1.AIはコンピュータ(計算機)なので、当然のごとく計算が得意である。皆さんもご存知のように、Excelなどの表計算ソフトに1から1000まで入力後、その合計値もすぐに計算できる。

2.このように電卓でできる計算ではなく、学校で習う数学の問題はどうか。

 東大模試の数学〈理系〉で「6問のうち4問に完答し、偏差値は76.2」である。(*1、22p)驚愕の事実である。ほとんどの人が、高校数学の能力がAIより劣っている

 

・情報検索技術

 具体例を紹介する。

1.2011年にアメリカのIBM社がワトソンという名前のAIを開発して、アメリカのクイズ番組で1番になった。

 この番組では、「モーツァルトの最後の交響曲と同じ名前を持つ惑星は何ですか?」というような問題が出る。

 この時、「ワトソンは、問題文から「モーツァルト」「最後」「交響曲」をキーワードに選びウィキペディアの「交響曲第41番(モーツァルト)」のページを簡単に見つけ」る。(*1、50p)AIは文章が読めないので、そのページの中で、3つのキーワードが多い記述を見つけ、「惑星」のカテゴリーに入っている言葉を探して、答えを出す。

 このようにワトソンは情報検索をして、1番になった

2.このAIが銀行のコールセンターに導入された。「コールセンターの業務は(中略)用意されたFAQ(よく聞かれる質問とその解答集)に沿って応答し、複雑な問題の場合は担当部署に転送するのが業務」である。(*1、51p)

 AIは、顧客の問い合わせが、FAQのどれに該当するか検索し、適切な答えに近い順に並べて表示する。オペレーターが選んだFAQが正解なら、「正解」のボタンを押すことで、AIは自律的に学習して賢くなる。



音声認識技術、自然言語処理技術

 音声認識技術は一般的な人間の声を認識できる技術である。自然言語処理技術は、人間が日常的に使う言語(自然言語)を処理する技術である。

 具体例を紹介する。

1.身近な例がSiriである。簡単な会話なら受け答えできる。

2.銀行のコールセンターにも用いられる。AIは高齢者の声や方言の認識は難しい。そのため「顧客の問い合わせの内容をオペレーターが復唱」する。そして、「顧客とオペレーターのやり取りを正確にテキストに記録する」。(*1、51p)

 

・画像処理技術

1.身近な例が自動運転である。道路から飛び出したのが、ビニール袋かネコか子どもかを即座に判断する必要が有るアメリカの大学院生レドモンが開発したYOLOというシステムでは、「一画像あたり0.02秒」で判断する。(*1、42p)

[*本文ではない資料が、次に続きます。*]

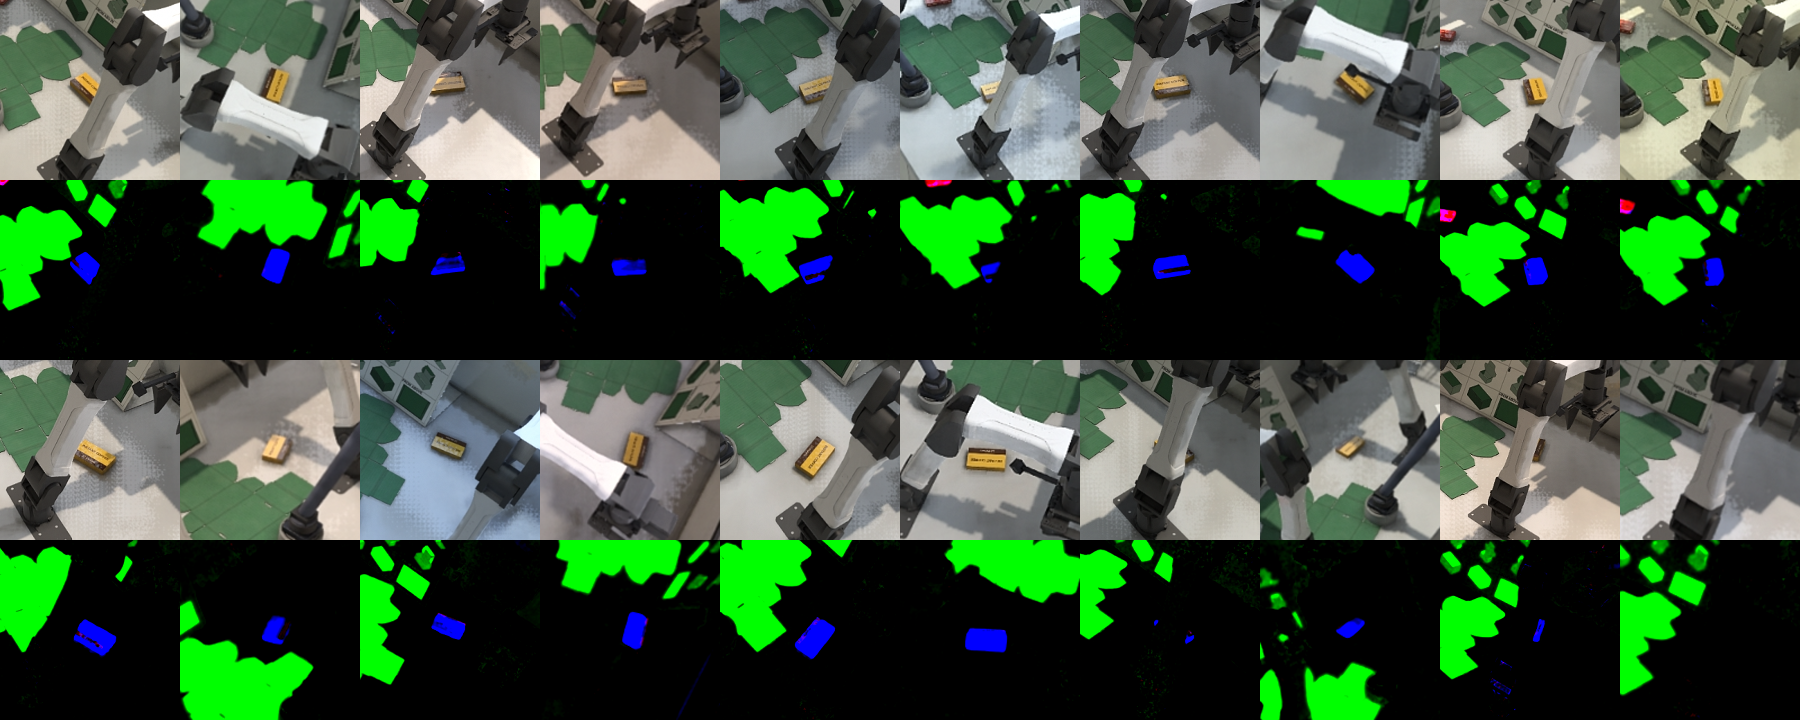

2.放射線画像診断医は、CTやMRIなどで撮影された画像から病巣の有無を判断する。AIは、画像の中から、特定の物を発見するのが得意である。「3年のうちに画像診断という仕事がAI に奪われてしまう可能性がある」。(*1、65p)

 

・学力

 「AI はすでにMARCHの合格圏内の実力を身につけた(中略)その序列は大学進学希望者の上位20%です。」と新井氏は言う。(*1、272p)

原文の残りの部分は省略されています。